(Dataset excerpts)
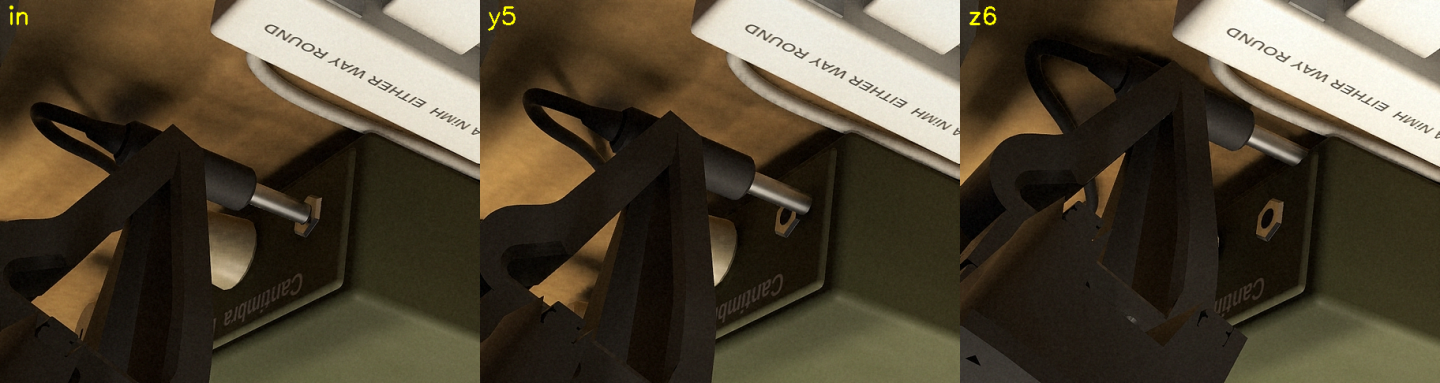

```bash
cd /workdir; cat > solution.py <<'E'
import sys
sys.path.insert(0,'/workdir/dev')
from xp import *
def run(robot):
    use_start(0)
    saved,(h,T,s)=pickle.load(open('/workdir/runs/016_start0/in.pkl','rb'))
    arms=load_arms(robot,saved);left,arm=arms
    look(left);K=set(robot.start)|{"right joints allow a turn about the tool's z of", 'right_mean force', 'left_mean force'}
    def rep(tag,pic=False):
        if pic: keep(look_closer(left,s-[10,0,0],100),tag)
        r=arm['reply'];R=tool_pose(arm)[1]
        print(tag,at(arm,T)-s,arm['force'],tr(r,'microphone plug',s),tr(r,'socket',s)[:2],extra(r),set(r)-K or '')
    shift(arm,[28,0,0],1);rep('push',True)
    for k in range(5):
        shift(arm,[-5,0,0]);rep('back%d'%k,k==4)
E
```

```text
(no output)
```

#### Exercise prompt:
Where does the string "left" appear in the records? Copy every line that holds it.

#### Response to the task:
    arms=load_arms(robot,saved);left,arm=arms
    look(left);K=set(robot.start)|{"right joints allow a turn about the tool's z of", 'right_mean force', 'left_mean force'}
        if pic: keep(look_closer(left,s-[10,0,0],100),tag)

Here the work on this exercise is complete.